Expertise welcome in policy making but gaps between what academics are giving and what parliament wants

Date: 8th April 2020

Experts in academic fields looking to share their research with policy makers are not givinglondoncloudy parliament information in a way that is helpful.

In a new study, the most in-depth research of its kind, the team from University College, London, POST, UK Parliament and the University of Reading investigated how research evidence is used in the UK Parliament.

The team found that UK law makers are keen to use research evidence in policy making but academic research suffers from low visibility in a busy information landscape and is often overly specialised for a policy audience.

The paper, published in Evidence & Policy also found that some select committees were more likely to use research evidence if it had been submitted formally through as an evidence submission, and that low levels of proactive engagement from the Higher Education sector meant that academics weren't having as influential impact on Parliament as charities.

Dr Chris Tyler, Director of Research and Policy in University College London's Department of Science, Technology, Engineering and Public Policy (UCL STEaPP) said:

"Academia is crucial in helping the UK's parliament have the best and most up to date evidence possible to make decisions. However, our study has found that there is a significant gap between what law makers are looking for and what academia is providing."

MPs and Lords, and their staff and officials who took part in the research study said that they welcome academic research to help support their work but warn that it can be difficult to obtain and understand, is often overly specialised for a policy audience, and is often out of step with the timing of parliamentary decision-making processes, such as select committee inquiries.

The authors suggest that deeper engagement between the higher education sector and parliaments could enhance each other's ability to address key social and economic challenges, but that achieving this would require changes to incentive and support structures in academia, such as promotion criteria and editorial and comms support.

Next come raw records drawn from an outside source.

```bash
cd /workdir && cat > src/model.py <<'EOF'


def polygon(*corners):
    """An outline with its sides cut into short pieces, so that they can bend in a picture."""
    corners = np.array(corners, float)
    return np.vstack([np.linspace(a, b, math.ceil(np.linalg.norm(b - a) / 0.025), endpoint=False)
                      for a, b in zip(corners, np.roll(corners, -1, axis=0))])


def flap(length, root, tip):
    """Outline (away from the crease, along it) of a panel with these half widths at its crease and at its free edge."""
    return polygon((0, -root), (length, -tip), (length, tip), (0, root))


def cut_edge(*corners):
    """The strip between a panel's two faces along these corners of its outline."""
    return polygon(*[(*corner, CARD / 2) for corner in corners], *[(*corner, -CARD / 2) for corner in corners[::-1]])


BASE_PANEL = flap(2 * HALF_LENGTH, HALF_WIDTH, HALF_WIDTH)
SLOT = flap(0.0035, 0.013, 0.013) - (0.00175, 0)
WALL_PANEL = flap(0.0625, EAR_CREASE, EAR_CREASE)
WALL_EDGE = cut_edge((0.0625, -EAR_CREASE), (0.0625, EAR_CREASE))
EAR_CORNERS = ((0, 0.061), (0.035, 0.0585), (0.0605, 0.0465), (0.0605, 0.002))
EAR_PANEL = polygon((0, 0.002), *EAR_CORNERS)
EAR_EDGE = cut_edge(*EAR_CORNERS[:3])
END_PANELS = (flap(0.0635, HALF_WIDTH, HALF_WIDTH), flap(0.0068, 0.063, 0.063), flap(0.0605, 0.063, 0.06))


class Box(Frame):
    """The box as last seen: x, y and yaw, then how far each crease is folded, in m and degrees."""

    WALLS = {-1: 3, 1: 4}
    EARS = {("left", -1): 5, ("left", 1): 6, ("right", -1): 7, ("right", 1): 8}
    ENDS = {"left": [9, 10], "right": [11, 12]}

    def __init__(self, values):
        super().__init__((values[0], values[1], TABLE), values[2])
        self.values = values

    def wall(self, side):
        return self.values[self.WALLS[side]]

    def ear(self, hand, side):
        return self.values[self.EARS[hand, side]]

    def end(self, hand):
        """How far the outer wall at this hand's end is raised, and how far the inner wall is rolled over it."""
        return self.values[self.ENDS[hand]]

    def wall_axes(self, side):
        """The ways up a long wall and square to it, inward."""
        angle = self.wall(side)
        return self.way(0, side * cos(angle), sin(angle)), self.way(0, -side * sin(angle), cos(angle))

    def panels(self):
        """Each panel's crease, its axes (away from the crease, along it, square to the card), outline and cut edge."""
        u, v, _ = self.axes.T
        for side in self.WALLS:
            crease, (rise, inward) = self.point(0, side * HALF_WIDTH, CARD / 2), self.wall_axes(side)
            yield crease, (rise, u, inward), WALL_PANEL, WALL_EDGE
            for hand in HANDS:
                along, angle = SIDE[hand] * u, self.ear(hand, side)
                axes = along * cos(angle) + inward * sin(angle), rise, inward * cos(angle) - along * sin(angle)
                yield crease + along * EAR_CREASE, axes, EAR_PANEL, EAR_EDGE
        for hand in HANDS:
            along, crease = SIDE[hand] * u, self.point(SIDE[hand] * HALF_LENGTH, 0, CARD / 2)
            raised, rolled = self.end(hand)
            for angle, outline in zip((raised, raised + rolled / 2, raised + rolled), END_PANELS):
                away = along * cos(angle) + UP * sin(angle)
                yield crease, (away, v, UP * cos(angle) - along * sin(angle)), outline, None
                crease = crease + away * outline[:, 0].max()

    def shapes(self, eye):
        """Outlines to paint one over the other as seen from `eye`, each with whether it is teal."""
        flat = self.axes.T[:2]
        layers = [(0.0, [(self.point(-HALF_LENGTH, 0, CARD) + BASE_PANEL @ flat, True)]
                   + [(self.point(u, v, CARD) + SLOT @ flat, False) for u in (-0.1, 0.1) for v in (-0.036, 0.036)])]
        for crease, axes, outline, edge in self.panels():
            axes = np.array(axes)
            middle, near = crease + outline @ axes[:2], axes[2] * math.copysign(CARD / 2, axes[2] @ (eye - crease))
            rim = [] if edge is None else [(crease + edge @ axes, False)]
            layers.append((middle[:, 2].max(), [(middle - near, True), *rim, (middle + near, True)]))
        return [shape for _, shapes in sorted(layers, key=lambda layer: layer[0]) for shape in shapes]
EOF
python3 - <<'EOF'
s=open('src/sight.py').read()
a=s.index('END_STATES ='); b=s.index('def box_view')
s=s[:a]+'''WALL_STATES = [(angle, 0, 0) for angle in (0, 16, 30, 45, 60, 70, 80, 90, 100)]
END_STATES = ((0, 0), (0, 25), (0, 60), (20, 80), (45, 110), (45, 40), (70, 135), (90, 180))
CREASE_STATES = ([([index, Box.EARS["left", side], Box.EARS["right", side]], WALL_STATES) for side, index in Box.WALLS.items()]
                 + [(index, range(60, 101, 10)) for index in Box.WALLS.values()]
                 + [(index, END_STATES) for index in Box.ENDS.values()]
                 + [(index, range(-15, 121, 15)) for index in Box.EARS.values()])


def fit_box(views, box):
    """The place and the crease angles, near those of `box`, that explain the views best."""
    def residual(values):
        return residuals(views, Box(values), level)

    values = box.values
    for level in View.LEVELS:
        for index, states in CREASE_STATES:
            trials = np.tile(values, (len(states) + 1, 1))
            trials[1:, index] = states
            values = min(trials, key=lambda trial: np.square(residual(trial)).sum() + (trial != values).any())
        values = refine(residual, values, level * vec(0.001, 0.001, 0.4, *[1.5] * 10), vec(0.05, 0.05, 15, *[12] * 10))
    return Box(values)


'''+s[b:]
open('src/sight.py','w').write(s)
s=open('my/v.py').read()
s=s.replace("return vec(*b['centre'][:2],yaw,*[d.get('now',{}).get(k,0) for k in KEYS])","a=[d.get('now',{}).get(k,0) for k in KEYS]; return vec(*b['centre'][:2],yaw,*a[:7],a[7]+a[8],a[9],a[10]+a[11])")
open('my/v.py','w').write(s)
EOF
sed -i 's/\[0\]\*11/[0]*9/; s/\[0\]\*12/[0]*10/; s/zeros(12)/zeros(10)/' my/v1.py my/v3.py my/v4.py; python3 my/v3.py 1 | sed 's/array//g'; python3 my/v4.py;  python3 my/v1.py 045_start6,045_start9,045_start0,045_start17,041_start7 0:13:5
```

Dr David Rose, co-author of the paper from the University of Reading said:

"Parliamentarians have certainly not had enough of experts and do want to use research evidence to support their work, but it must be credible, easy-to-understand, accessible, and timely.

"This is certainly true in the current situation as government and parliament has had to respond to the Covid-19 pandemic. The familiar sight of experts in health and science flanking a cabinet member in the daily 10 Downing Street press briefings is a powerful reminder of the way that academia is informing policy.

"However, policy makers that we spoke to said that the Higher Education Sector in particular is often failing to provide evidence that meets expectations except on credibility. We also note with some interest that parliamentarians and staff place a high bar on evidence that has been submitted formally, especially when it comes to Select Committees.

"Universities and academics that are not regularly engaging with calls for written evidence are running the risk of not having their work included in policy discussions - which crucially deprives law makers of the best available evidence to hold government to account."

The study was supported by POST, UK Parliament, which acts as a bridge between research and evidence to ensure that the best available research evidence is brought to bear on the legislative process and scrutiny of Government​.

Dr Grant Hill-Cawthorne, Head of POST said: "The findings of this research has helped shape POST's ongoing strategy. POST now has a dedicated Knowledge Exchange Unit to broker connections between academics and parliamentary staff, and train academics on how to engage effectively with Parliament."

Full citation: Rose, D., Kenny, C., Hobbs, A. and Tyler, C. (2020) Improving the use of evidence in legislatures: the case of the UK Parliament, Evidence & Policy,, 1-20, DOI: 10.1332/174426420X15828100394351


The study was funded by the Economic and Social Research Council. It was part of a larger knowledge exchange project, in partnership with University College London (UCL), and with the support of ESRC, to establish a social science section in POST to embed social science across POST's work and understand the ways in which research is used in Parliament to enhance knowledge and practice about effective knowledge exchange.

In October 2019, POST secured funding from the ESRC for a further phase of the Social Science Section (2019-2022). The funding is to enable POST to strengthen capacity across Parliament in research use and appraisal, expand the work of its Knowledge Exchange Unit (KEU) to support UK Parliament to broker relationships with a more diverse group of academic and other research stakeholders, and to facilitate more opportunities for UK Parliament, UK Higher Education Institutes and research funders to work together in more systematic and collaborative ways.

The project is a partnership with UCL and UPEN (Universities Policy Engagement Network) - a collaboration of over 40 universities across the UK who are working to provide a more coordinated, efficient, and enhanced offer across universities to those working in policy.